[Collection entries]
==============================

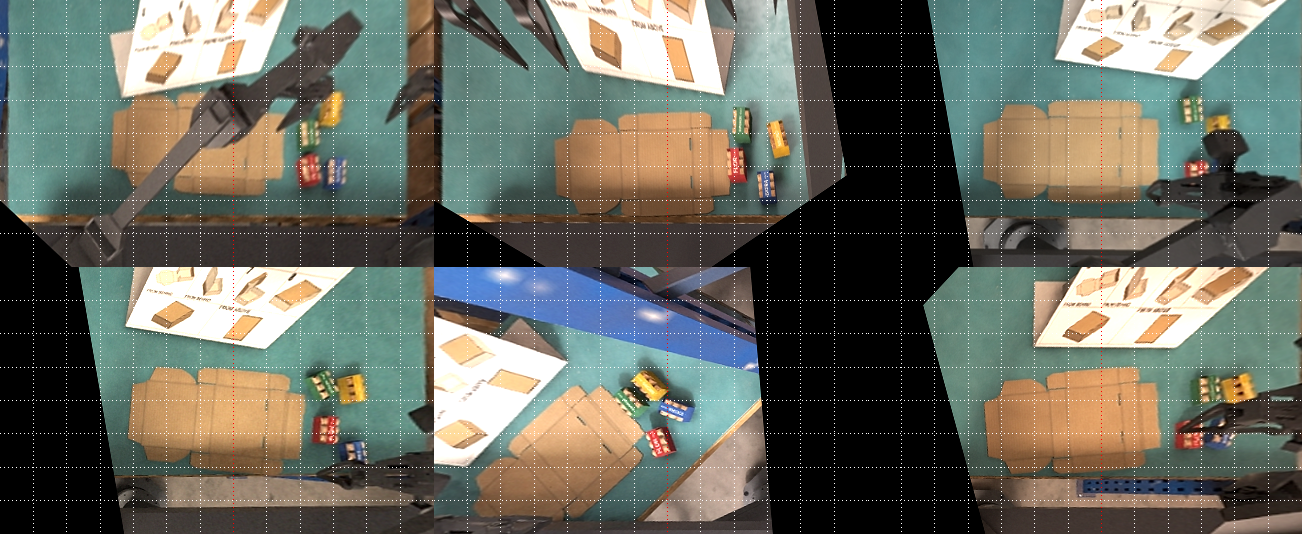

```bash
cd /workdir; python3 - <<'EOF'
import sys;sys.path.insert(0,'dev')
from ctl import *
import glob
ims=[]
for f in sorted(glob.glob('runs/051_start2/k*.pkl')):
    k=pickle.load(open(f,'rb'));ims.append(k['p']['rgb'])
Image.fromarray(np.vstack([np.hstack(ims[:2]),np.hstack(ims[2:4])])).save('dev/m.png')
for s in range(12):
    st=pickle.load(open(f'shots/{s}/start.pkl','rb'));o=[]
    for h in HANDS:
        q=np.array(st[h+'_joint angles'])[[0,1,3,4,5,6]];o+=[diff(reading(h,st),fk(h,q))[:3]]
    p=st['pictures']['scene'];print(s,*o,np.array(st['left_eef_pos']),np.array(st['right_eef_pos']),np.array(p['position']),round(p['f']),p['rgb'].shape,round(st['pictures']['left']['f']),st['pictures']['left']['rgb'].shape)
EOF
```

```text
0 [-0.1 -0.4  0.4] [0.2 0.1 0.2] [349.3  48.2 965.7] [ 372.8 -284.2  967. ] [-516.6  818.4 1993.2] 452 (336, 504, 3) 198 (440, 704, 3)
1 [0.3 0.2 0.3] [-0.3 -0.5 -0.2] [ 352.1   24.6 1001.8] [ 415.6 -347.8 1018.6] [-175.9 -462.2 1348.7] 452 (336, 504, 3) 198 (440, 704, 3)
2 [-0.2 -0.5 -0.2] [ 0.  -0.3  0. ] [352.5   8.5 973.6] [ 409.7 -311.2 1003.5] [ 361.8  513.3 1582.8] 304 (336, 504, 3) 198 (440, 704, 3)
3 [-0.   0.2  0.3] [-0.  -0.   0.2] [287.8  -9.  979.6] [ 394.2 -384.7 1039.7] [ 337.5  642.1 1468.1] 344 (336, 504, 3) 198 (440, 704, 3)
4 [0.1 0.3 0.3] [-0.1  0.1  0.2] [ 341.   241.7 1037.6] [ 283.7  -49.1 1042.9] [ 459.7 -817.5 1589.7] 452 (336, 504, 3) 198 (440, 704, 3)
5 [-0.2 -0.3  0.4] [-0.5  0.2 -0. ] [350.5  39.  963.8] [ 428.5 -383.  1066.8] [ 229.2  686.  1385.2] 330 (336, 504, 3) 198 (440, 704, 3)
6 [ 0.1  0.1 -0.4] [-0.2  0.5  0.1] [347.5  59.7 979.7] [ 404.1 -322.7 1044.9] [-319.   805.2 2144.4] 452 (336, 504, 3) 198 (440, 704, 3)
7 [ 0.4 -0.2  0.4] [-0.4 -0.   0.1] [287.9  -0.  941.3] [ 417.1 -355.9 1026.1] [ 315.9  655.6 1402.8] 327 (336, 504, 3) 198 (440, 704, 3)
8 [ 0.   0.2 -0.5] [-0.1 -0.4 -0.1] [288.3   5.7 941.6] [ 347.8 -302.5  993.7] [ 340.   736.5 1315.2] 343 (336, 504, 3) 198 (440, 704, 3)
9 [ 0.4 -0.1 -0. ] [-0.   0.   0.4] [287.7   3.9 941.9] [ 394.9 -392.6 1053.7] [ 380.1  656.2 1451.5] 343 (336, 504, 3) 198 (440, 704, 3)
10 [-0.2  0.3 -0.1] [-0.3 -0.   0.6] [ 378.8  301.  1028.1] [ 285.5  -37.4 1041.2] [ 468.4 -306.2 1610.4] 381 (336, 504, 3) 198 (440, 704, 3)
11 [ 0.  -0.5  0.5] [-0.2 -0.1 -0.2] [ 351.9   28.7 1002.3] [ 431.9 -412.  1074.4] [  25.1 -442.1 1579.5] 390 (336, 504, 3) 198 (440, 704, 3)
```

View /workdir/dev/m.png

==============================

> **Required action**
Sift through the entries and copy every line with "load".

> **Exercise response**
    k=pickle.load(open(f,'rb'));ims.append(k['p']['rgb'])
    st=pickle.load(open(f'shots/{s}/start.pkl','rb'));o=[]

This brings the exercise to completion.